Enfin, nous savons que ce que certains appellent “transition ordonnée” est moins une transition qu’une reproduction de l’ordre existant. Historiquement, il n’y a jamais eu de transition énergétique, mais plutôt une accumulation d’activités extractives et de ressources exploitées qui ne sont pas remplacées, mais qui s’ajoutent les unes aux autres : d’abord le charbon, puis le pétrole, et maintenant l’énergie éolienne et solaire ont été mis sur le marché sans jamais se remplacer l’un l’autre, encouragés par des modèles similaires de violence, de spéculation, d’accumulation de capital et de consommation. Nous savons que ce sont les mêmes entreprises de l’industrie fossile qui tentent aujourd’hui de redorer leur blason en finançant des parcs éoliens, alors même qu’elles ouvrent des puits de fracturation et étendent leurs oléoducs ailleurs. Nous savons que les investissements de transition développent de nouvelles activités extractives avec des modes de fonctionnement tout aussi dangereux et agressifs : de la Casamance et Covas de Barroso au Magdalena moyen, les communautés et les écosystèmes sont confrontés à des mines de métaux rares, à la refonctionnalisation des infrastructures pour exploiter l’hydrogène et à la dépossession engendrée par les mégaparcs industriels. Nous savons que les mesures d’atténuation fondées sur le marché, telles que les crédits carbone, ne font qu’accroître la privatisation des biens communs et la marchandisation de la nature. Nous savons que le vrai débat porte sur la propriété du crédit et que la vraie transition sera la transition écologique et économique, plurielle, communautaire et juste.
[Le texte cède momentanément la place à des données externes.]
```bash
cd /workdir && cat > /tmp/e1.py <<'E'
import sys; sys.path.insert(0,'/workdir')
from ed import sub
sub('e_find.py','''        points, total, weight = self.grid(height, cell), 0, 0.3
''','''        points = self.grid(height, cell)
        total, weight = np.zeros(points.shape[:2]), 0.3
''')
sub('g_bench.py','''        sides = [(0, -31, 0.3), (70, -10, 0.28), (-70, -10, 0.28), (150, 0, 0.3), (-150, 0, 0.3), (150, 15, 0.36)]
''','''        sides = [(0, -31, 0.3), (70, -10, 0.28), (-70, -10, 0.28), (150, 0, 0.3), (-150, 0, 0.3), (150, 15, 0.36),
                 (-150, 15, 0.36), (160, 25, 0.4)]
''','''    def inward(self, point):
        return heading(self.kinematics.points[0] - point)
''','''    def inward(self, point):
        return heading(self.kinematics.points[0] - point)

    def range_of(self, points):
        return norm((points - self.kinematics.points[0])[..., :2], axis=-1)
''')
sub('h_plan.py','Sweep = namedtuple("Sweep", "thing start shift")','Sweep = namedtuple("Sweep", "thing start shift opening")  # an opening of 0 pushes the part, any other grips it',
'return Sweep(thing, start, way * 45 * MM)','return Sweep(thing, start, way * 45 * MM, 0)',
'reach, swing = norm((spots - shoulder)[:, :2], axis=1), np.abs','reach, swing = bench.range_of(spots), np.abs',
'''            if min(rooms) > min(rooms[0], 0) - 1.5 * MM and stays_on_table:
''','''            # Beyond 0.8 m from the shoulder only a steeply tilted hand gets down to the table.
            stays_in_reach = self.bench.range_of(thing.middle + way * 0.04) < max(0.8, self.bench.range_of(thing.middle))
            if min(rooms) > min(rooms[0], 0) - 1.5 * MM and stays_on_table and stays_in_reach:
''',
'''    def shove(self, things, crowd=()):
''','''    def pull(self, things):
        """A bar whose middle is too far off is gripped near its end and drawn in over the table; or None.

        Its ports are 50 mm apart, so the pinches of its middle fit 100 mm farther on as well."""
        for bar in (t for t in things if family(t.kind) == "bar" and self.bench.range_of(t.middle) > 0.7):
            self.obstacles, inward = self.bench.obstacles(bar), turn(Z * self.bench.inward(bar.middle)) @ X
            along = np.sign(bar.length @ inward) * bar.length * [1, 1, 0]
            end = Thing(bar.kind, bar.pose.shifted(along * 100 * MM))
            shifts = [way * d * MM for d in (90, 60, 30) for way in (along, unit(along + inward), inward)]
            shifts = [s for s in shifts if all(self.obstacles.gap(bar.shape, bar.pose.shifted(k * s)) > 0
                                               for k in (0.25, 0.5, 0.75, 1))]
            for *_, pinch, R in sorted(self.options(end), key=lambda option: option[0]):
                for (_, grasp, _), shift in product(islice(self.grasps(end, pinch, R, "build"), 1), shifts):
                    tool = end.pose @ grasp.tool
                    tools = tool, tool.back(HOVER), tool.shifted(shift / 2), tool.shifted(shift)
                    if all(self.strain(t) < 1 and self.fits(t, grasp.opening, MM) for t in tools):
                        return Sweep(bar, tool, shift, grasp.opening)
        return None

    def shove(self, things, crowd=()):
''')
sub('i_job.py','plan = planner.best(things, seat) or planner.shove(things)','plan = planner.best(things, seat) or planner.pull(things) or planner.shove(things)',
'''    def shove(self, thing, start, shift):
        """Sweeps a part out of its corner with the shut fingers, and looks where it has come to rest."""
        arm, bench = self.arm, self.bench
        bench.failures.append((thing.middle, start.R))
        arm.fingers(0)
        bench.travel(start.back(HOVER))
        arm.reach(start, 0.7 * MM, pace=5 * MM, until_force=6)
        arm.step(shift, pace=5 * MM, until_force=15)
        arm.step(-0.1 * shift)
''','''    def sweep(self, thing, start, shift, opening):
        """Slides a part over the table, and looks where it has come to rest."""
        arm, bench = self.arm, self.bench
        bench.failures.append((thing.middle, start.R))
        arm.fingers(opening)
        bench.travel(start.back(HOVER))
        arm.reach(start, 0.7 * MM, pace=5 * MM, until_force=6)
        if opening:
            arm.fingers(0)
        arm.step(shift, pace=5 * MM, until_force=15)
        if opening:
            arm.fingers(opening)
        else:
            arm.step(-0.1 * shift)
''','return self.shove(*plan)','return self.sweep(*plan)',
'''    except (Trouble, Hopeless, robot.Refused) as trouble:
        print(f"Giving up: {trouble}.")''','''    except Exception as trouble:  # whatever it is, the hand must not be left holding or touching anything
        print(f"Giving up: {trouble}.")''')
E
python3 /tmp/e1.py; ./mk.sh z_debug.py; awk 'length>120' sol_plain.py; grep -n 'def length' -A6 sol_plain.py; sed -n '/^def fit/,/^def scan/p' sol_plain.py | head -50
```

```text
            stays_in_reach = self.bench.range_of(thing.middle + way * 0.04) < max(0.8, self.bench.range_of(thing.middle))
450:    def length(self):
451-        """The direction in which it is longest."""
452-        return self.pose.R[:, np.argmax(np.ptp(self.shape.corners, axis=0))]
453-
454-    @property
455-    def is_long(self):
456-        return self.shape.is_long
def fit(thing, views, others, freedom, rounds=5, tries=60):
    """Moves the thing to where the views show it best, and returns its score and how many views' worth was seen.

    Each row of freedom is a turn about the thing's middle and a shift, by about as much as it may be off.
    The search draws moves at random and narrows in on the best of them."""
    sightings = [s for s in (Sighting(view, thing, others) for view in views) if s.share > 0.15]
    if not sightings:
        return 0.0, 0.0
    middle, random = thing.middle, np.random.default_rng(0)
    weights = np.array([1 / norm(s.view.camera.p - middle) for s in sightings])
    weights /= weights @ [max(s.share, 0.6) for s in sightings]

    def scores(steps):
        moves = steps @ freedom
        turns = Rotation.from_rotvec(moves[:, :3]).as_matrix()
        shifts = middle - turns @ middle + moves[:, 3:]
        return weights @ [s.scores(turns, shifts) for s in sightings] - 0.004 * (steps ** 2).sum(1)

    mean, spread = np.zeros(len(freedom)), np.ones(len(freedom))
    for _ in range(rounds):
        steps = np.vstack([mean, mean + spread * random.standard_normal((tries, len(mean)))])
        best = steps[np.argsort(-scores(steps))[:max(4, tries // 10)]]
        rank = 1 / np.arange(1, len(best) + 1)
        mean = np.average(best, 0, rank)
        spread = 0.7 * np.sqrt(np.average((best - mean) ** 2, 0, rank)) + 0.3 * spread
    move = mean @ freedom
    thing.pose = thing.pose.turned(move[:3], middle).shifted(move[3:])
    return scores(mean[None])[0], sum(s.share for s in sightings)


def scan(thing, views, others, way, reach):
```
Parce que nous savons que tout ce que nous voyons et ressentons pourrait aussi être autrement. Il y a quelques décennies, la finance était au moins en grande partie publique, il y avait des mécanismes de contrôle et des limites aux flux de capitaux, et une souveraineté sur la politique monétaire et la destination des investissements. Aujourd’hui, les contrôles n’existent que sur nos vies, dans la militarisation et l’administration de nos territoires, et les réglementations ne sont formulées qu’en termes de stabilité financière, c’est-à-dire en termes de maintien de la stabilité de l’accumulation et de la concentration du capital transnational. Les États, quant à eux, sont cooptés ou assujettis par des traités et des réglementations qui imposent des ajustements structurels et conditionnent la possibilité de concevoir d’autres types de politiques publiques. Et les institutions internationales et les forums intergouvernementaux au sommet de la pyramide du capitalisme transnational se cachent derrière des technicités et des comités d’experts pour maintenir la volonté politique de continuer à reproduire ce système néocolonial. Nous savons que ces institutions doivent être dénoncées, mises sous pression, contrôlées, réinventées, démantelées et que le changement ne peut venir que de l’organisation de nos mouvements. Nous savons que nous ne sommes pas seuls. Nous savons que pour rester ce que nous sommes, nous devons nous entourer et apprendre à nous connaître.